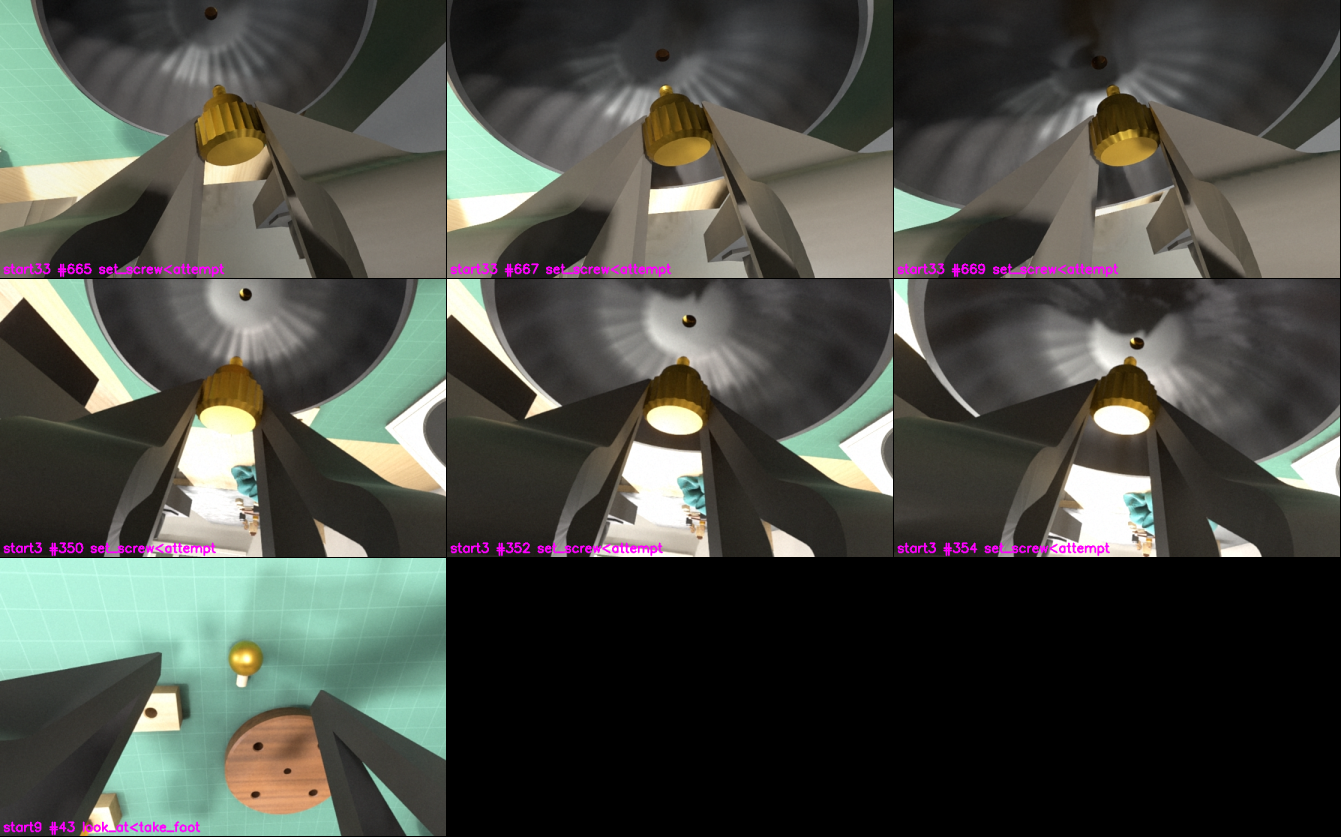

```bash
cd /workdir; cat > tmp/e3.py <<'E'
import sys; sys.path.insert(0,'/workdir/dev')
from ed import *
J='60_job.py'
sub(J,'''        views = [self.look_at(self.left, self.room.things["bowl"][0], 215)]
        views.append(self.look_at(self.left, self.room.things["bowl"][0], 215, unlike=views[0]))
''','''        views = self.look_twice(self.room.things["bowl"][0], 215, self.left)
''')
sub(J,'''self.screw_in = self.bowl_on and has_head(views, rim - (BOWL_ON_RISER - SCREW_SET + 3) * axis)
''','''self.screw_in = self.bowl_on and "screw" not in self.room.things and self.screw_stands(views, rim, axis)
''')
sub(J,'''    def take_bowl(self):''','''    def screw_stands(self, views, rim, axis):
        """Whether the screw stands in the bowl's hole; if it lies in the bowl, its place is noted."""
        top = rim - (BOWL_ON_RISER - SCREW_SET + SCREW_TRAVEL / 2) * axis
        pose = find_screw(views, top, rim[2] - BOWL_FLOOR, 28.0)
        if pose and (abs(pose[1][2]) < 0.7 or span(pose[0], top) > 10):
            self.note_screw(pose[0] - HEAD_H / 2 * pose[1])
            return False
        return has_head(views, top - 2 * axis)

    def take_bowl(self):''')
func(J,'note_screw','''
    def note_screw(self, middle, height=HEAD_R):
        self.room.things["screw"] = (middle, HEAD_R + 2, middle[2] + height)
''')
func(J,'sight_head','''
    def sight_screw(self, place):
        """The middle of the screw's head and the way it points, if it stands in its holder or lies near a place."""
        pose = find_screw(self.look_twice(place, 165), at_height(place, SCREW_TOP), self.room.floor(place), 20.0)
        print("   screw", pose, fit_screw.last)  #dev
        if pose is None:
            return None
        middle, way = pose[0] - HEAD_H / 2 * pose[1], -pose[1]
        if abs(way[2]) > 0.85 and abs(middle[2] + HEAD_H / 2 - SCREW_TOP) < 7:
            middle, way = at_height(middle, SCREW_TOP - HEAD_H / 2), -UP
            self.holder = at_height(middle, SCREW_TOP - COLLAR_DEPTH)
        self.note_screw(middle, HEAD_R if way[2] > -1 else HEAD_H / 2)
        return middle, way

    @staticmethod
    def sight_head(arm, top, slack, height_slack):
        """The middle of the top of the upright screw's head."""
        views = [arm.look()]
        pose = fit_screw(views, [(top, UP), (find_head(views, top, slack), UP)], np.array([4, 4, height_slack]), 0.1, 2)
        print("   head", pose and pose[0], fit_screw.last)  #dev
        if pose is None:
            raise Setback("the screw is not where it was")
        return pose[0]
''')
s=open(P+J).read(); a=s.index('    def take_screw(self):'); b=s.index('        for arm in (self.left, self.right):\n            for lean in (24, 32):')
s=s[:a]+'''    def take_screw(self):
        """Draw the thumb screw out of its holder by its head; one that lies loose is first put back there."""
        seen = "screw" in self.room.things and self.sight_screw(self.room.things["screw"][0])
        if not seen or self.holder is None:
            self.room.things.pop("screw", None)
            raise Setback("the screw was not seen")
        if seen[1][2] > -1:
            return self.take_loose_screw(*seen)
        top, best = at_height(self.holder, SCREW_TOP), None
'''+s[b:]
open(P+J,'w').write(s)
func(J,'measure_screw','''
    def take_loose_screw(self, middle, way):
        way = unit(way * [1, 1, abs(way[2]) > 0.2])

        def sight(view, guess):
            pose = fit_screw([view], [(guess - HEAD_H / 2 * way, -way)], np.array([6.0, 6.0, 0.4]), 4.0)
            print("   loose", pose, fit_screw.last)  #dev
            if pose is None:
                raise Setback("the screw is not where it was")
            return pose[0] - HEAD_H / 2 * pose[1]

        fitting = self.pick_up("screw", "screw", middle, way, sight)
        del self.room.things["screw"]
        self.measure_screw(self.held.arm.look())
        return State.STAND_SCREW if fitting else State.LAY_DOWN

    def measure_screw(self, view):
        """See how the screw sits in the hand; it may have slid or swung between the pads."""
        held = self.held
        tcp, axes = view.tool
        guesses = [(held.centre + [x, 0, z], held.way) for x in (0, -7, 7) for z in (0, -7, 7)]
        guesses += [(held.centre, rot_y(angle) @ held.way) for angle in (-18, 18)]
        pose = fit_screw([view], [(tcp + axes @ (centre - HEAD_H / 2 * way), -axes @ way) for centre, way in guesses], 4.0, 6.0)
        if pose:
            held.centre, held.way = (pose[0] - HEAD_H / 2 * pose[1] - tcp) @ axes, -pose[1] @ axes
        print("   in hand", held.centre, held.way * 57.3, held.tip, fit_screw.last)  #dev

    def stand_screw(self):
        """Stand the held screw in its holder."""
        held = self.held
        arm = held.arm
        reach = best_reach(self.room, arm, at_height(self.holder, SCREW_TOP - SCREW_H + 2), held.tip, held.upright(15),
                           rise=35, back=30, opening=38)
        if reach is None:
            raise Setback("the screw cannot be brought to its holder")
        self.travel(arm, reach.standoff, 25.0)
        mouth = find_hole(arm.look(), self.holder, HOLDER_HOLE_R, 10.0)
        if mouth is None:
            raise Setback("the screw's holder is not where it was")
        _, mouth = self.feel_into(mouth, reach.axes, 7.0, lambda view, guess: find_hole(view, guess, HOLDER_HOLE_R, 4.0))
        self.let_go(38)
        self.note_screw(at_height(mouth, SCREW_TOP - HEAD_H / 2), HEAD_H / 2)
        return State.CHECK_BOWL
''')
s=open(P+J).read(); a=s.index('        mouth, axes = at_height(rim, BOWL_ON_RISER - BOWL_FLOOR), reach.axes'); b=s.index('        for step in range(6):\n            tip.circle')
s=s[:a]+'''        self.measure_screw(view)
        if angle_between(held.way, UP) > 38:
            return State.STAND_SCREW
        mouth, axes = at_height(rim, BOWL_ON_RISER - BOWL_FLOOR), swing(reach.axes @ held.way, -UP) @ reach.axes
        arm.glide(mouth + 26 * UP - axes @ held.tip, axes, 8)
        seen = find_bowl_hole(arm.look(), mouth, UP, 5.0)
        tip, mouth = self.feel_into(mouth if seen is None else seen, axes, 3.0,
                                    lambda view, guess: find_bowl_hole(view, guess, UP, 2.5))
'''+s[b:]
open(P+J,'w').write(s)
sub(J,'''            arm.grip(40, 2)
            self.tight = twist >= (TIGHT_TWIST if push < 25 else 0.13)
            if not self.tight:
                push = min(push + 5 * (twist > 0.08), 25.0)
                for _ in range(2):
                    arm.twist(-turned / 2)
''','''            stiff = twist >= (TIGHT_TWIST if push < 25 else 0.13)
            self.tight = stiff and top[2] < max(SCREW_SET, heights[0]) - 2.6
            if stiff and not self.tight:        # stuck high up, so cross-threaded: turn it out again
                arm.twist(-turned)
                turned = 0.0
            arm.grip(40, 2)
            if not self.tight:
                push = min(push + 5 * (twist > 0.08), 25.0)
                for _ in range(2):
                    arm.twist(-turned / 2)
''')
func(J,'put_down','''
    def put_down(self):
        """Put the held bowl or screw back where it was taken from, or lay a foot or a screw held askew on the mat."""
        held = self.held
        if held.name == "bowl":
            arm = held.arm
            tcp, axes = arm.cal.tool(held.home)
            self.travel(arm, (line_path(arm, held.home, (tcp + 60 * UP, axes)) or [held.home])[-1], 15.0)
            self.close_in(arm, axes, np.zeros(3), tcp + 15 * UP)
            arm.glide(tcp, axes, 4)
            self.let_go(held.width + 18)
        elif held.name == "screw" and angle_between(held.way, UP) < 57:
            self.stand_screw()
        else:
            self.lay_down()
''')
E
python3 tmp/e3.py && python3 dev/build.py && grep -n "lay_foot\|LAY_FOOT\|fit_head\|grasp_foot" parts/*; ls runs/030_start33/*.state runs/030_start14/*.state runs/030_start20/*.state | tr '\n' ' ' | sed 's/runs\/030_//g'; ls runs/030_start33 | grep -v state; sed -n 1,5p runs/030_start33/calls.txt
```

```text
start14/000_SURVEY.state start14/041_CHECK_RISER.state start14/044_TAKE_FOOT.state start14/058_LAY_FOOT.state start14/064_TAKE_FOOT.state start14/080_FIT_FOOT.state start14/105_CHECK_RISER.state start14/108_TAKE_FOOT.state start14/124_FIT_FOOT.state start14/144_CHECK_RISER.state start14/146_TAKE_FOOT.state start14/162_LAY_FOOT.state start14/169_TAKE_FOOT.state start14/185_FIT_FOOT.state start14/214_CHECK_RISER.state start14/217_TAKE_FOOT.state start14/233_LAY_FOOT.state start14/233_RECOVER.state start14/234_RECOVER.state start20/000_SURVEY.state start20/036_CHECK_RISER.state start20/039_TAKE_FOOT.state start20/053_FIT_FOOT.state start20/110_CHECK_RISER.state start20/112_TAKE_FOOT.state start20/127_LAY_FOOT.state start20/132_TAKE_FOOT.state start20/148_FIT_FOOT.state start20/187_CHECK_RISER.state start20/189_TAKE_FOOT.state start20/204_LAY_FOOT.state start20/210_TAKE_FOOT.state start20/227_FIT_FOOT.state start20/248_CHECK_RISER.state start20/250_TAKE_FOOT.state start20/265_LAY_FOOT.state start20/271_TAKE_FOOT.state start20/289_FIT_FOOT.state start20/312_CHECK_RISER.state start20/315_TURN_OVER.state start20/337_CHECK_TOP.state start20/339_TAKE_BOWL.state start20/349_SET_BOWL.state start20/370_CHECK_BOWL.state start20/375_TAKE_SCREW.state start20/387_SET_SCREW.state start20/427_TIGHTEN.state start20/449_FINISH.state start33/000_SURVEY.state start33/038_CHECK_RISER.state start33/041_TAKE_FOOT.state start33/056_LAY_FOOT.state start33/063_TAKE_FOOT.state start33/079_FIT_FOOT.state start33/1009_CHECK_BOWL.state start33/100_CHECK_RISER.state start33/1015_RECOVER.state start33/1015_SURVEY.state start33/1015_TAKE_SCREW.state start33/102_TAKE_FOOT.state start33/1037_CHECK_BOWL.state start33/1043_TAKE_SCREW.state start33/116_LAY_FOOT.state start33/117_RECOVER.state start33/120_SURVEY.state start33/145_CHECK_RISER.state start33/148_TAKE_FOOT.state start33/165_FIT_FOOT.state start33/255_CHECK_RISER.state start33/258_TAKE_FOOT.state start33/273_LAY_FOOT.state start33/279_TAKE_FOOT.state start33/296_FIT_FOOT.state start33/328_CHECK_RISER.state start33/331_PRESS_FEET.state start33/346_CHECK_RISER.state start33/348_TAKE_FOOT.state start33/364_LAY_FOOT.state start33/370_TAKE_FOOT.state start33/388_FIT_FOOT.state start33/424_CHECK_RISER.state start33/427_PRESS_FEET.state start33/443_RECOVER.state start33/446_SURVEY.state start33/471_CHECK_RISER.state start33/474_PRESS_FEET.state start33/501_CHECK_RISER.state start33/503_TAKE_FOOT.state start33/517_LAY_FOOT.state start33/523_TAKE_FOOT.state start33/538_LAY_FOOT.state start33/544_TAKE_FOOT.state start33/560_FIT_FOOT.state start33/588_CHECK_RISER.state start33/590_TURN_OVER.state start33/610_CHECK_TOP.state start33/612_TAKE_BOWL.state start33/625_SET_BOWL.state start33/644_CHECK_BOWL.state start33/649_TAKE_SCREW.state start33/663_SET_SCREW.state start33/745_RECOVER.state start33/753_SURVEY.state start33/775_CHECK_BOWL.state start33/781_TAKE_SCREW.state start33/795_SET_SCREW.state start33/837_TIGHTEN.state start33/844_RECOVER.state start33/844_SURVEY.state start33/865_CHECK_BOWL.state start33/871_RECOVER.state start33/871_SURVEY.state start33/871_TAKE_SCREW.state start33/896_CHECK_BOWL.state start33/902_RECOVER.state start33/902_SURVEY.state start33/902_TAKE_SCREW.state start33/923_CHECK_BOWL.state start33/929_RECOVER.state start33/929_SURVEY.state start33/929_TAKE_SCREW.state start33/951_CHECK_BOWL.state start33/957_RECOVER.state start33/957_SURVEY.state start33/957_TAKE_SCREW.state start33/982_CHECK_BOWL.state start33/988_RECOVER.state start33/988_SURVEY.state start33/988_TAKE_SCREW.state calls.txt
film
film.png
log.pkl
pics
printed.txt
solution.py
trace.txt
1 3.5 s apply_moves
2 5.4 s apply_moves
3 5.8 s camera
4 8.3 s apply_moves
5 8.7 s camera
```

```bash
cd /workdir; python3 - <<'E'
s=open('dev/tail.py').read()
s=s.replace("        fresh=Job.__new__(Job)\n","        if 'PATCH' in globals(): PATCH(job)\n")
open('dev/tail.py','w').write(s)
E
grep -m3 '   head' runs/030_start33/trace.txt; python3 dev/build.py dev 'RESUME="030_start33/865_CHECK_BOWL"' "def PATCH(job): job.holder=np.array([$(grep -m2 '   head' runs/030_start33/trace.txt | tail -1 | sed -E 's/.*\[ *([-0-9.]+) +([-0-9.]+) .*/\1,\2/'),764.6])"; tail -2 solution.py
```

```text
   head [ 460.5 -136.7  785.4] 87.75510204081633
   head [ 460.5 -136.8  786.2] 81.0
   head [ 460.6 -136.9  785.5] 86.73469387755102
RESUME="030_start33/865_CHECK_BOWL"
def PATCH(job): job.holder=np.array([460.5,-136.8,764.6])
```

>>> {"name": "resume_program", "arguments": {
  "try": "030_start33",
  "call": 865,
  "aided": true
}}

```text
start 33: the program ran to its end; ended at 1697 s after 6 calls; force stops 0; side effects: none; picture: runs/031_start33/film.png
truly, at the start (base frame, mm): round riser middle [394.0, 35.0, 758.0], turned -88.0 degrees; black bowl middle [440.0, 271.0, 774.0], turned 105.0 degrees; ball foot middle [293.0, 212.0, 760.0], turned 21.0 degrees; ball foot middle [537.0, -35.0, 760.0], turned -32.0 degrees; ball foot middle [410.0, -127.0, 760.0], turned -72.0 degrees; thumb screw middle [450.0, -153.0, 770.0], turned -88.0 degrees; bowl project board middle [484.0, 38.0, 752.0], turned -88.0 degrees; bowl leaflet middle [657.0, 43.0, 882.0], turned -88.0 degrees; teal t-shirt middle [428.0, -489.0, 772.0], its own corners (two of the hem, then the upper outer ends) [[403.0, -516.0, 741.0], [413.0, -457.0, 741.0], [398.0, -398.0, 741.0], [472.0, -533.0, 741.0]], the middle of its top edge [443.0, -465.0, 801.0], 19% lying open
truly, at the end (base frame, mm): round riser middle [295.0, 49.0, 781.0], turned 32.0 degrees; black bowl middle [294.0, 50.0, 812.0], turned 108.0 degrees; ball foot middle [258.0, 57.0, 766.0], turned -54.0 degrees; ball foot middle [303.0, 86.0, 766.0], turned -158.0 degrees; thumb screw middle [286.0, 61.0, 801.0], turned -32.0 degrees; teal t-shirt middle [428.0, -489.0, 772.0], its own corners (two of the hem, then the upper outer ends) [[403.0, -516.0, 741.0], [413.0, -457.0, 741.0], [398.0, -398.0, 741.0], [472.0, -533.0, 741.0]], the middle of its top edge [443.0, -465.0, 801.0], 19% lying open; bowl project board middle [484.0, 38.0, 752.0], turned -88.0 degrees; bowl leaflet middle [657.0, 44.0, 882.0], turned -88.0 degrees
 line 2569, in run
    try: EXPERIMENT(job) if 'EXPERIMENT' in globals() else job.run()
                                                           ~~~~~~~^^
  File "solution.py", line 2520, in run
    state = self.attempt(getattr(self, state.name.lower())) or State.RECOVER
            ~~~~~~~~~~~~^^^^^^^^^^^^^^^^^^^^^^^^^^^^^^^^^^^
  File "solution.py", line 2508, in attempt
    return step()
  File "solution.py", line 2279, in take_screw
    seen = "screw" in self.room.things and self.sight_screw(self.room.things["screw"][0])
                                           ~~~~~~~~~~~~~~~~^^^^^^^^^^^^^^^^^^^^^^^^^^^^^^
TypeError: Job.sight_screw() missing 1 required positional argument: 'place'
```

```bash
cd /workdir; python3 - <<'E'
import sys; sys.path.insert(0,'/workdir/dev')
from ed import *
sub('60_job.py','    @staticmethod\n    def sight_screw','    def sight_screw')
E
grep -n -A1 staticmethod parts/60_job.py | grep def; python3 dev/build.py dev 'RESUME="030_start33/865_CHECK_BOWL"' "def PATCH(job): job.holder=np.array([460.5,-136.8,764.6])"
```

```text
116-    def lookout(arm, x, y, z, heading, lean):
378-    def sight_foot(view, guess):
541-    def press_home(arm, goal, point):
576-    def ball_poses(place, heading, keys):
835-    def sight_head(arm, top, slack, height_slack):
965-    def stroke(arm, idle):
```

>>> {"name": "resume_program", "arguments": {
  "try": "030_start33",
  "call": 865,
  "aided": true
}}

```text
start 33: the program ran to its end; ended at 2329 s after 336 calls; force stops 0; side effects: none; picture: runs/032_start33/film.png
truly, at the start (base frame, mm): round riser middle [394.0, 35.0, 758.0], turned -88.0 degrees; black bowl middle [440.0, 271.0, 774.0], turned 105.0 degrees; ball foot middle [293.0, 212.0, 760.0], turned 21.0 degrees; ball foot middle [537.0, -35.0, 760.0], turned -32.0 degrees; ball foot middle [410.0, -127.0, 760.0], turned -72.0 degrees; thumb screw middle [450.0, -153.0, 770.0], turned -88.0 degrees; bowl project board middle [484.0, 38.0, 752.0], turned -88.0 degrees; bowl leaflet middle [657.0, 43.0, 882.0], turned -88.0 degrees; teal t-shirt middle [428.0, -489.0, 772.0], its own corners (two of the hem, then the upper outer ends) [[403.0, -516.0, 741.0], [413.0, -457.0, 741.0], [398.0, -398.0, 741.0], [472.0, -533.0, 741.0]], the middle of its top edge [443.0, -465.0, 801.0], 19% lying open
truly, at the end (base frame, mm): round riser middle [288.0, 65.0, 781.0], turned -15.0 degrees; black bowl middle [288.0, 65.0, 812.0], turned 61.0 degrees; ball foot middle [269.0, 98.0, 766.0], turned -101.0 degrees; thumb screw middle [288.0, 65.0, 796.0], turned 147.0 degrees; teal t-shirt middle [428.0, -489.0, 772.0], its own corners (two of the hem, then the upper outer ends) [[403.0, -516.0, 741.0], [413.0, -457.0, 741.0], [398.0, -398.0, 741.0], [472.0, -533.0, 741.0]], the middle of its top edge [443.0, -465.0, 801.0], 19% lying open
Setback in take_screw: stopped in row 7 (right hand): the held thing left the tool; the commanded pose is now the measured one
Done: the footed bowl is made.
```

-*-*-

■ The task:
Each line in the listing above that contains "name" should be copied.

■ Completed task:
        if held.name == "bowl":
        elif held.name == "screw" and angle_between(held.way, UP) < 57:
>>> {"name": "resume_program", "arguments": {
    state = self.attempt(getattr(self, state.name.lower())) or State.RECOVER
>>> {"name": "resume_program", "arguments": {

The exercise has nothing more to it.